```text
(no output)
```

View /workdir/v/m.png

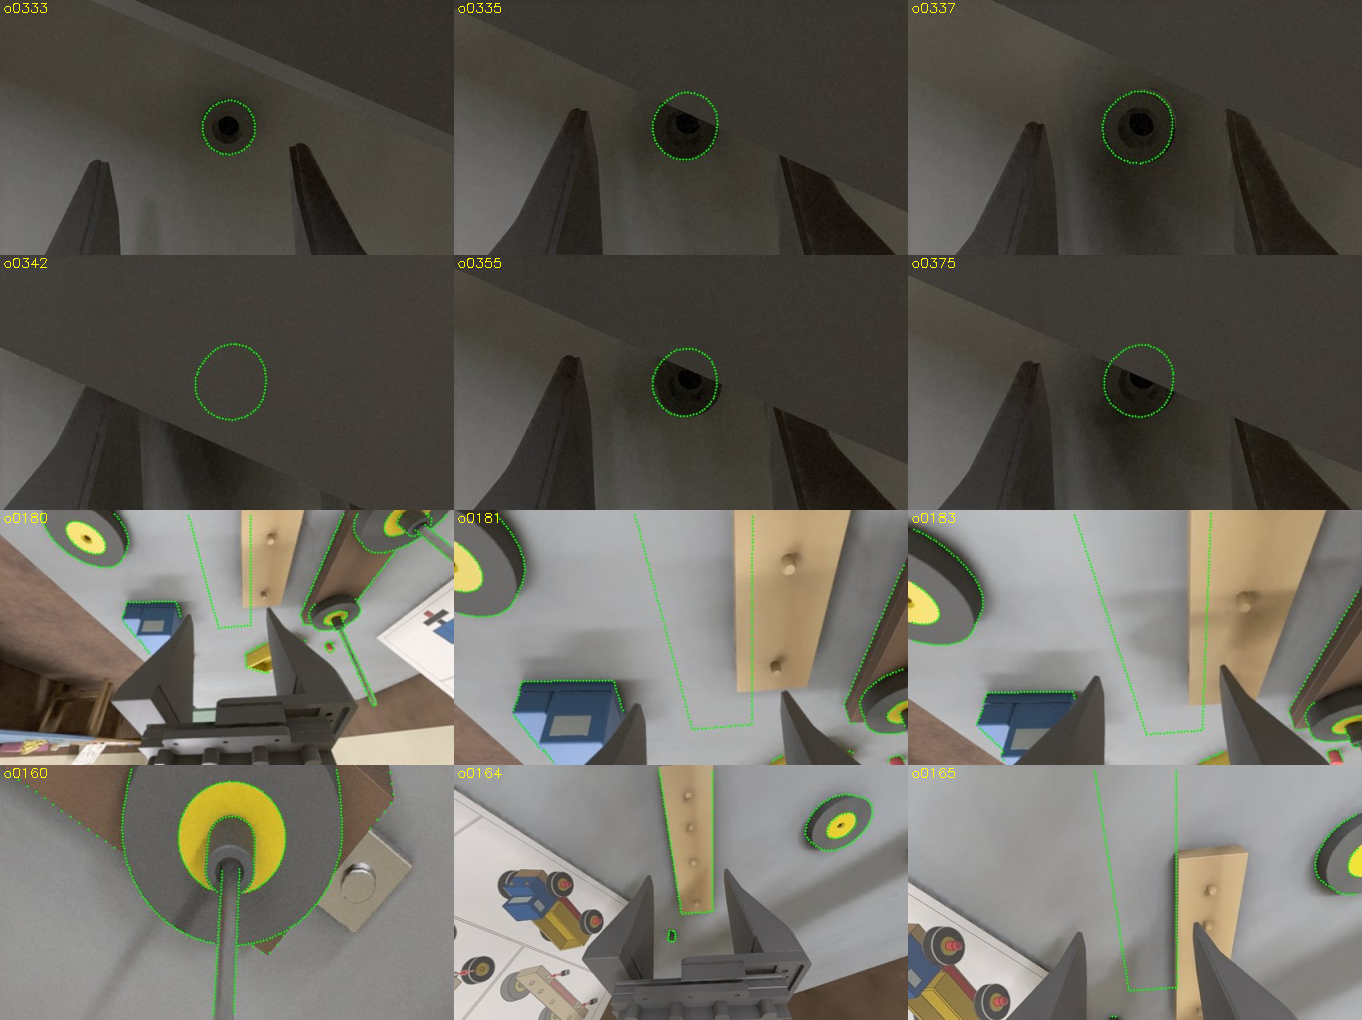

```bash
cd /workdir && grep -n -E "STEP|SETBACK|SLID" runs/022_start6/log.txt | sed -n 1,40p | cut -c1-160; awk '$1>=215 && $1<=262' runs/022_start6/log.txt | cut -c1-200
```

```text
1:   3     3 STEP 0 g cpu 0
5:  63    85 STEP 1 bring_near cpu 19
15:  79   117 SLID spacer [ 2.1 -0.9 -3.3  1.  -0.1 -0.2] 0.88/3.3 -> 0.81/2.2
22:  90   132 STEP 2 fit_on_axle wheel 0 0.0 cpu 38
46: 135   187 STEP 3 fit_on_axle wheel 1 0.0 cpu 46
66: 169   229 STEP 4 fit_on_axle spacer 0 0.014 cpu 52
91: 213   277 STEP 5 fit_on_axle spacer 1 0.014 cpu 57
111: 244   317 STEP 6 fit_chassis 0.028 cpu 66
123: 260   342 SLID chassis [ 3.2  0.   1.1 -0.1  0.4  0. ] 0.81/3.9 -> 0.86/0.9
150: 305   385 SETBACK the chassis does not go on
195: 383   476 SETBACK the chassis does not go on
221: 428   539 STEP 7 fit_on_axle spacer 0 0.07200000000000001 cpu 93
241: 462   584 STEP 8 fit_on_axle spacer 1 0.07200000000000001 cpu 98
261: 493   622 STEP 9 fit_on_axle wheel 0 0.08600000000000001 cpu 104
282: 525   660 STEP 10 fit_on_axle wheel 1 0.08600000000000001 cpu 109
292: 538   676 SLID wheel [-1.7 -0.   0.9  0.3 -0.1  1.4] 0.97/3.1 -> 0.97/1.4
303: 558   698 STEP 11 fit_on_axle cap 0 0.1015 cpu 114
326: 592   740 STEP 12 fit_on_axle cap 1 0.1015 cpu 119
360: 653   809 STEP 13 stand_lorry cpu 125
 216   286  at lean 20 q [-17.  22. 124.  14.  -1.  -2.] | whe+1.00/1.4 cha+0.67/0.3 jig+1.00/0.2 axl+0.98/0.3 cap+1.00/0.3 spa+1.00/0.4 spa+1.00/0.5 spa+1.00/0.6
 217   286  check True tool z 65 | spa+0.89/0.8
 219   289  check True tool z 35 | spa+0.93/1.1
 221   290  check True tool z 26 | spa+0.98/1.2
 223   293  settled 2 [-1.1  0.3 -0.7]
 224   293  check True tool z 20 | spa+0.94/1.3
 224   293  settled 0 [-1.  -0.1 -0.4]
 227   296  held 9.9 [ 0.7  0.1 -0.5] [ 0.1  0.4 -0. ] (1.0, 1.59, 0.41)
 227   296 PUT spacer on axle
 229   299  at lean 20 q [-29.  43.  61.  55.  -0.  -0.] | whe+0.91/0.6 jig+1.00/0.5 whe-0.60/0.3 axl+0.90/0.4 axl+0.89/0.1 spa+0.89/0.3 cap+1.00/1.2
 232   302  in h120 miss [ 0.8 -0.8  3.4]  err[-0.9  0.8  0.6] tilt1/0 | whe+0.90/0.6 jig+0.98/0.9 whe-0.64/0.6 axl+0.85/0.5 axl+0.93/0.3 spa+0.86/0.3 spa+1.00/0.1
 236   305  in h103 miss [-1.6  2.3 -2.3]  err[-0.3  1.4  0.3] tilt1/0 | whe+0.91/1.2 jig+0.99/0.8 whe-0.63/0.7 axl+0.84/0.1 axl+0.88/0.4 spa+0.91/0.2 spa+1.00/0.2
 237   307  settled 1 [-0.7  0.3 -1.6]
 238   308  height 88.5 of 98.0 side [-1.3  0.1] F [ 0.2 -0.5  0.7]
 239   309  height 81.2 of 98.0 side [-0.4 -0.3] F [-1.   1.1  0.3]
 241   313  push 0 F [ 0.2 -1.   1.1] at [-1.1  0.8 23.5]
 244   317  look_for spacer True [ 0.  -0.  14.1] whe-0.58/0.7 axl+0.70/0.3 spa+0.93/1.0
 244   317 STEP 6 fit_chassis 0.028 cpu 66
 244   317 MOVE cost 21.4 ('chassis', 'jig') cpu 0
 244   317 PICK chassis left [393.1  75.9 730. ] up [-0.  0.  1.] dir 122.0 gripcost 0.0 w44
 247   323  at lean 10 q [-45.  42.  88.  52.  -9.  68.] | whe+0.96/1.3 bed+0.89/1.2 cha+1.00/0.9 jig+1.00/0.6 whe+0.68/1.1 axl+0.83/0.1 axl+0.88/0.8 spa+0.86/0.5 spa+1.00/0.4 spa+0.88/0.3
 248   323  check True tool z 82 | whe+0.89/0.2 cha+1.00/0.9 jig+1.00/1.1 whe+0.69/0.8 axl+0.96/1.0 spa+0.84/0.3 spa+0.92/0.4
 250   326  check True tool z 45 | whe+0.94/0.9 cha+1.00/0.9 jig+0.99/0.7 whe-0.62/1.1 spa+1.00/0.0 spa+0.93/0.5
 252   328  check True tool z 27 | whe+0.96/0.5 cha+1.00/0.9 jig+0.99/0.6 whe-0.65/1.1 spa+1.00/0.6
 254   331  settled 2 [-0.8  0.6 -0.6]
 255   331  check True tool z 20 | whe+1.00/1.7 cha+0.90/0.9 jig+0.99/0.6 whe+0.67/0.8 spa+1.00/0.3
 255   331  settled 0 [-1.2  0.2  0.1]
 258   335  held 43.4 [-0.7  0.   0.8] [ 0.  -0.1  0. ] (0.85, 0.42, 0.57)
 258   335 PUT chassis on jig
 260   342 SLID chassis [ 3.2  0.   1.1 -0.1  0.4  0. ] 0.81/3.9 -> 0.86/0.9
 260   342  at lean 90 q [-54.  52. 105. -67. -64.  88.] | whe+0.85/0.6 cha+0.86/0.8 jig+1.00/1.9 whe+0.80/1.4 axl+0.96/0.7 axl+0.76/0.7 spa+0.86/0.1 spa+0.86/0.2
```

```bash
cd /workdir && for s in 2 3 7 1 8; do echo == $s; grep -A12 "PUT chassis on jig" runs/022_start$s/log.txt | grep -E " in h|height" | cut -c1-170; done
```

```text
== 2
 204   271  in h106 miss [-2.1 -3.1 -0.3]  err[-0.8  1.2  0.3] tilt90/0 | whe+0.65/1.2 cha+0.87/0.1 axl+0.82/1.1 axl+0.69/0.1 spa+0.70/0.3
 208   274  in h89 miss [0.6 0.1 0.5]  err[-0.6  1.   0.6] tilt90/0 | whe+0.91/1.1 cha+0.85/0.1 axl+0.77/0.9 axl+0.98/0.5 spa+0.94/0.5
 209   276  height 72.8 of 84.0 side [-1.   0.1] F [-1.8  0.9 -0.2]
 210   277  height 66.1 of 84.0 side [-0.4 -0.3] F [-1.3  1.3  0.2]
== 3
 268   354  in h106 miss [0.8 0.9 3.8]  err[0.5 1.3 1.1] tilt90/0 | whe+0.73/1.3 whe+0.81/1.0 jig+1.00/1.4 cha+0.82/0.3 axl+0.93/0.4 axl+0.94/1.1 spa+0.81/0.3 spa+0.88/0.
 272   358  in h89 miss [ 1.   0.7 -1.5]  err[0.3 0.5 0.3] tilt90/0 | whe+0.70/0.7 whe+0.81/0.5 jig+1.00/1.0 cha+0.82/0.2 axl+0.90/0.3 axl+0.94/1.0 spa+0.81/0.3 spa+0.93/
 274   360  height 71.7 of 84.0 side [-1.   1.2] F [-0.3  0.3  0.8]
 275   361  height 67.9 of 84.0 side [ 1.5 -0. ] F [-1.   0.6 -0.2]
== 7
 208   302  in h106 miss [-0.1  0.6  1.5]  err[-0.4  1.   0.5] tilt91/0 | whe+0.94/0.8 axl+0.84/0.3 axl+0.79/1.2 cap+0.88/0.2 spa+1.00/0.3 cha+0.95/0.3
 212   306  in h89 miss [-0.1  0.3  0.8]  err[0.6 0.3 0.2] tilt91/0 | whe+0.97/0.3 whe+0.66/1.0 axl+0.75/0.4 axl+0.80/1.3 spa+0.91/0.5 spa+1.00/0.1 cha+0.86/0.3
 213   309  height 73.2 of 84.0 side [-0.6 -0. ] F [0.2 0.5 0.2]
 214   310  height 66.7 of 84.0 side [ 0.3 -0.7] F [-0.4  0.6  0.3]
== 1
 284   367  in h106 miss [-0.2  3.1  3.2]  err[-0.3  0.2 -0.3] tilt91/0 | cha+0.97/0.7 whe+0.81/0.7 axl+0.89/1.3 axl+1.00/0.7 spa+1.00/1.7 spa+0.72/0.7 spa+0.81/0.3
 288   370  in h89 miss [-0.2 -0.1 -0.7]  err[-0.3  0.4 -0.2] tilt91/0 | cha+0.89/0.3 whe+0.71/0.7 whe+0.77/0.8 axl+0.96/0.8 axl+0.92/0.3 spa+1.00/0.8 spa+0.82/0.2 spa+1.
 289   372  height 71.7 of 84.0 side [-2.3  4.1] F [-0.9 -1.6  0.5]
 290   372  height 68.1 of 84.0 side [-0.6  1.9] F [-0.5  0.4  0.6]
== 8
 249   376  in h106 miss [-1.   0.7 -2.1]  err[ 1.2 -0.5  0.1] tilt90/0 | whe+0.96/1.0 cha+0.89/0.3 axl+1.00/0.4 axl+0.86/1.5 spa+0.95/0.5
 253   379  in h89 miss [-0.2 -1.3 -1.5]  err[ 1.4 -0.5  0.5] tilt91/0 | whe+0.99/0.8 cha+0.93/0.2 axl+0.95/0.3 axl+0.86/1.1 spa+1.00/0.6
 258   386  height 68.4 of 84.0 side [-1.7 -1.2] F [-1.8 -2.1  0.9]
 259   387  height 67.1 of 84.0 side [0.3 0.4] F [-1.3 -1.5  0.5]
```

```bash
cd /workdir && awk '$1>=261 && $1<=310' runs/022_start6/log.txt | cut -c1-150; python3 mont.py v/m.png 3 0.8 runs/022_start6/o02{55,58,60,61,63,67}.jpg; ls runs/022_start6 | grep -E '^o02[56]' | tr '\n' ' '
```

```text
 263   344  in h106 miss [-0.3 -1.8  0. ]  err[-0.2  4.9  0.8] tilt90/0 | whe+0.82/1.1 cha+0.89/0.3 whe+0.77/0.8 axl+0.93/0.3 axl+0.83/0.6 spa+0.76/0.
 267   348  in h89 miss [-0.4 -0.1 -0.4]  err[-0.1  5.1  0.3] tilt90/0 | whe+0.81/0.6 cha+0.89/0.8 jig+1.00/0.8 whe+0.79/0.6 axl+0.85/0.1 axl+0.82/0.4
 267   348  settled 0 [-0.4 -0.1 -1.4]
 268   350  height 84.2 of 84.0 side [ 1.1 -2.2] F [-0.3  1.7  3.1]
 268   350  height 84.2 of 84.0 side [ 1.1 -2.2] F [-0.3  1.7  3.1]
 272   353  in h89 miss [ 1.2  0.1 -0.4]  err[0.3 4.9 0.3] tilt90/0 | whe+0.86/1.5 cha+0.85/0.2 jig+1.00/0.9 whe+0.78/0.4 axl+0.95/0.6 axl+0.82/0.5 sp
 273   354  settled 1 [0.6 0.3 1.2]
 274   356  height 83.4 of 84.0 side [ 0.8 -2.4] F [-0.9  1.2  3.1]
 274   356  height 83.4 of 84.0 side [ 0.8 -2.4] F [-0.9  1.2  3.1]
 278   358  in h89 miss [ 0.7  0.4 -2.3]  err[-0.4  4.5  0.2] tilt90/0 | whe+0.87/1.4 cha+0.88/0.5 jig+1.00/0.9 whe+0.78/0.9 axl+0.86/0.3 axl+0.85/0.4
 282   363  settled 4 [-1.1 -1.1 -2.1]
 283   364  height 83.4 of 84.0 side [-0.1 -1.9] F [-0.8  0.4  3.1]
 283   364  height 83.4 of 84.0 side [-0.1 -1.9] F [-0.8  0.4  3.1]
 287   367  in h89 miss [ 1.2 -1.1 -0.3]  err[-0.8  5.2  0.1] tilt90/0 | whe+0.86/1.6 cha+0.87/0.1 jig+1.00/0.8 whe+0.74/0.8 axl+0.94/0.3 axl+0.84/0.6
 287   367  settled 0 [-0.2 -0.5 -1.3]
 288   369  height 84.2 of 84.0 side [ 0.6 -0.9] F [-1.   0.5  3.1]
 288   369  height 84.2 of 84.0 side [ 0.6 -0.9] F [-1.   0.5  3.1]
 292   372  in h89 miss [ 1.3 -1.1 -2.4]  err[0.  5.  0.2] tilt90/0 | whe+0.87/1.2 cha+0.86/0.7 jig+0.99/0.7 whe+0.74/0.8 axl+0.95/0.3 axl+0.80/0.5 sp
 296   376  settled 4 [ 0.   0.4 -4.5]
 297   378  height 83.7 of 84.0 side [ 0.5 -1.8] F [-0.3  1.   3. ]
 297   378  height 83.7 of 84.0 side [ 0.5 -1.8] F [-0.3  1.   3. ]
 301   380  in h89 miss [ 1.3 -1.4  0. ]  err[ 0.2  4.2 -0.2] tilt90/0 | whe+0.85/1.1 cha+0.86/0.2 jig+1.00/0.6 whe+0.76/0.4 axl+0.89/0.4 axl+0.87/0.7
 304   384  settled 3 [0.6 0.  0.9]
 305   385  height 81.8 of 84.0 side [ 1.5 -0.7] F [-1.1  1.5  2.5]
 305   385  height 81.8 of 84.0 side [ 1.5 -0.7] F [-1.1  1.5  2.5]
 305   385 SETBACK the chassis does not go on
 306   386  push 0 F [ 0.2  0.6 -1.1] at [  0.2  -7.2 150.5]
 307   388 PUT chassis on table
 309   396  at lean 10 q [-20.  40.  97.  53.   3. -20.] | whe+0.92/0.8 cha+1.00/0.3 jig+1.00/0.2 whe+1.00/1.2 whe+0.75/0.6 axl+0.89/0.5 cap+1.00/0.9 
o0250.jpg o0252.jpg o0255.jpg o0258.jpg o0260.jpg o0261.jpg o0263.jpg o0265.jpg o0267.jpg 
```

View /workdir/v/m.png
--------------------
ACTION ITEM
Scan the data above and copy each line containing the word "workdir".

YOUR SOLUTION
View /workdir/v/m.png
cd /workdir && grep -n -E "STEP|SETBACK|SLID" runs/022_start6/log.txt | sed -n 1,40p | cut -c1-160; awk '$1>=215 && $1<=262' runs/022_start6/log.txt | cut -c1-200
cd /workdir && for s in 2 3 7 1 8; do echo == $s; grep -A12 "PUT chassis on jig" runs/022_start$s/log.txt | grep -E " in h|height" | cut -c1-170; done
cd /workdir && awk '$1>=261 && $1<=310' runs/022_start6/log.txt | cut -c1-150; python3 mont.py v/m.png 3 0.8 runs/022_start6/o02{55,58,60,61,63,67}.jpg; ls runs/022_start6 | grep -E '^o02[56]' | tr '\n' ' '
View /workdir/v/m.png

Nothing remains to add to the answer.